Consider a normal random variable 𝑋 with mean 𝜇 equal to 15 and standard deviation 𝜎 equal to five. Find the value of 𝐾 such that the probability that 𝑋 is less than 𝐾 equals 0.1587.
A normal distribution is defined by two parameters, its mean, 𝜇, and its standard deviation, 𝜎. Both of which were given in this question. A normal distribution is a bell-shaped curve symmetrical about its mean. The area underneath the full curve is one. And the area to the left of a particular value represents the probability that 𝑋 is less than or equal to that value. However, as the normal distribution is a continuous distribution, this means that the probability that 𝑋 equals any particular value is effectively zero. So this probability is the same as the probability that 𝑋 is strictly less than that value.
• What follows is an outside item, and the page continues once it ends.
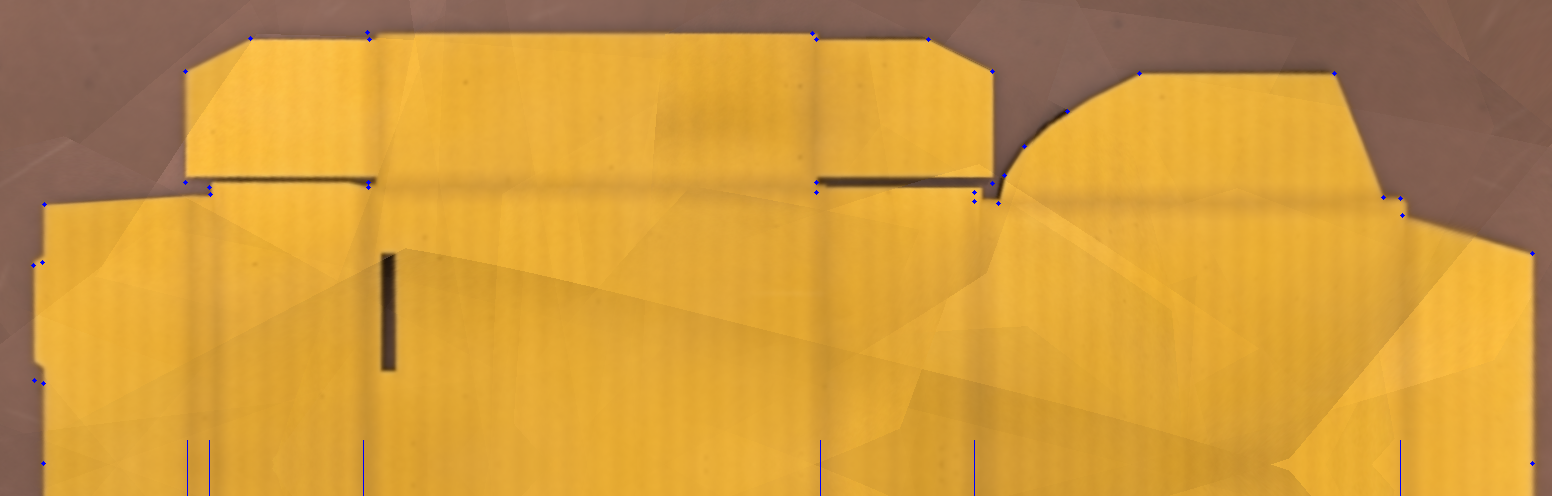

Now we have statistical tables that can tell us these probabilities. But it’s impossible to have tables for every possible combination of values for the mean and standard deviation. Instead, we have one set of tables which tell us the probabilities for the standard normal distribution. This is the normal distribution with a mean of zero and a standard deviation of one. And we usually call this normally distributed random variable 𝑍. We can standardize values from our normal distribution by first subtracting the mean 𝜇 and then dividing by the standard deviation 𝜎. This will create a value taken from the standard normal distribution. And this value is known as the 𝑍-score. It tells us the number of standard deviations that a particular value 𝑥 is from the mean.
In our distribution, the mean, 𝜇, is 15. The standard deviation, 𝜎, is five. And the value of 𝑥 that we’re asked about is 𝐾. So we have 𝑍 equals 𝐾 minus 15 over five. We can then use an extract from our standard normal distribution tables to look up the 𝑍-score associated with the probability of 0.1587. In this extract from our standard normal distribution tables, we can see that the probability of 0.1587 is located here. And if we travel horizontally across, we see that it’s associated with a 𝑍-score of negative 1.00. Travelling vertically upwards, we can see that there are no hundredths to add on. So the 𝑍-score is exactly negative 1.00.
This means that the value 𝐾 for which the probability that 𝑋 is less than 𝐾 is 0.1587 is exactly one standard deviation below the mean. So we can substitute this value of negative 1.00, or just negative one, into our formula for the 𝑍-score. And it gives negative one equals 𝐾 minus 15 over five. To solve this equation for 𝐾, we must first multiply each side by five. And then, add 15 to both sides, giving 10 is equal to 𝐾. We know that this value is exactly one standard deviation below the mean as the mean was 15 and the standard deviation was five. And subtracting five from 15 gives 10. This means then that on the curve for our normal distribution, the area to the left of 10 is 0.1587. So we found the value of 𝐾. 𝐾 is equal to 10.